See the template placeholders, like ${Field1}? When we use this template, those will be replaced by real data. These are the exact names of the fields as they come across the Wufoo API. You can figure out which fields are what on the API Information screen (shown above). That table shows you the exact numbers of each field on your form.

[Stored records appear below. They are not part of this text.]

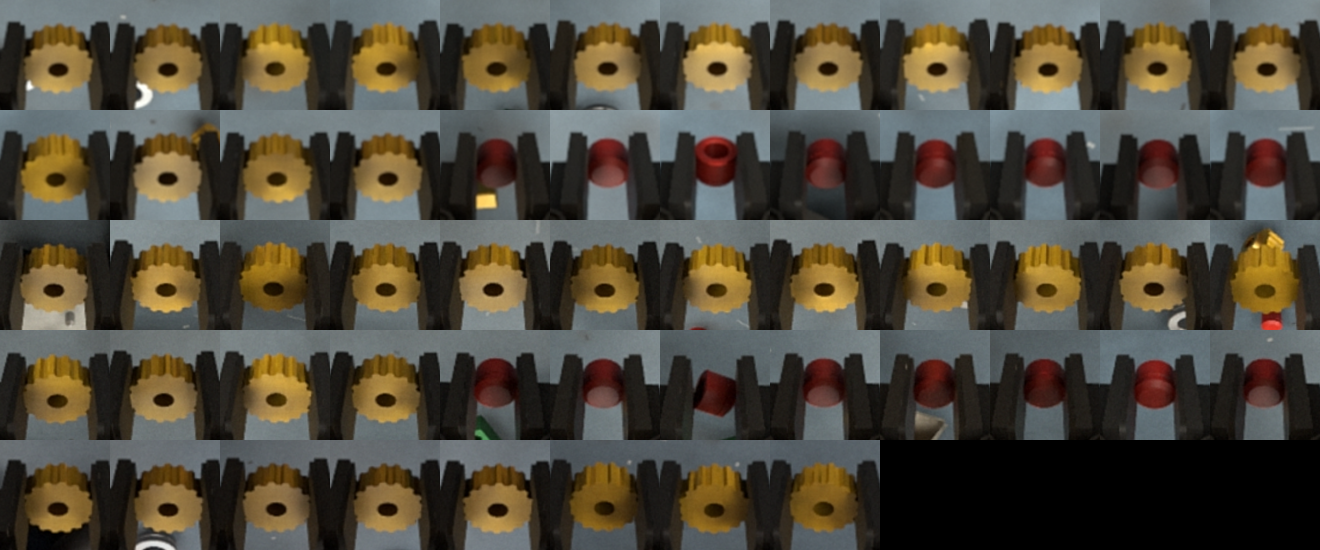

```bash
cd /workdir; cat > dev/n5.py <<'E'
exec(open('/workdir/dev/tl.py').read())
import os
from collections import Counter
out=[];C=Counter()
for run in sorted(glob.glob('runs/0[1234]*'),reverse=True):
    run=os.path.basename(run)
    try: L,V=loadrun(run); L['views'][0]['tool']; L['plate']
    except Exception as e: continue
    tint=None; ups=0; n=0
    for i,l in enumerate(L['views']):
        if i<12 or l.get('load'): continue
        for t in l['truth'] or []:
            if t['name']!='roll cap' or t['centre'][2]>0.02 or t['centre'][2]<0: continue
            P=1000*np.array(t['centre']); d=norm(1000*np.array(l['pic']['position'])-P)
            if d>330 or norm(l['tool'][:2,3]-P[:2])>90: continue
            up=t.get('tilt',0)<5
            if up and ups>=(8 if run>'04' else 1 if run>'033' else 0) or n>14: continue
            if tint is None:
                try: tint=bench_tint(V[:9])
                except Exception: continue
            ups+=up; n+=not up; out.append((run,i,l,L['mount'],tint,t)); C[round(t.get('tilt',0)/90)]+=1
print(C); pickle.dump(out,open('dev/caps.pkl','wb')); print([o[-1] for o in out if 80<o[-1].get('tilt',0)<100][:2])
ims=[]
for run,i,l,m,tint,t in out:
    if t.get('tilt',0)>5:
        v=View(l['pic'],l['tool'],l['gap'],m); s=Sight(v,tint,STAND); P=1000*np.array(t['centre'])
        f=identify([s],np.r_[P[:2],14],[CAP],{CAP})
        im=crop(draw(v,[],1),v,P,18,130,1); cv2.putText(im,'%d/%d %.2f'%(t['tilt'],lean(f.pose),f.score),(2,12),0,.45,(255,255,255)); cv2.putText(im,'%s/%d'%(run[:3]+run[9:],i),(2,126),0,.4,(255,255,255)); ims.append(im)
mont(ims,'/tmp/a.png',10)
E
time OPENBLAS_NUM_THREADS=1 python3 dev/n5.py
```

Notice how easy it is to display a person’s Gravatar? All you do is MD5 hash their email address and you can grab their image at http://gravatar.com/avatar/that-MD5-value. Sweet Gravatar, you’re so good.

The CSS

With our template ready to create some HTML for us, we’ll need a little CSS to style up that list. We’re going for rounded blocks with centered text that line up in a grid. Here’s the CSS we used:

#people li { 
    width: 115px; 
    margin: 0 10px 10px 0; 
    float: left; 
    text-align: center; 
    overflow: hidden; 
    list-style: none; 
    background: bisque; 
    padding: 15px; 
    -webkit-border-radius: 10px;
    -moz-border-radius: 10px;
    border-radius: 10px;
}

Using the Template

Now we’re finally ready to write that processEntries function which will utilize our template and drop in the HTML that we need!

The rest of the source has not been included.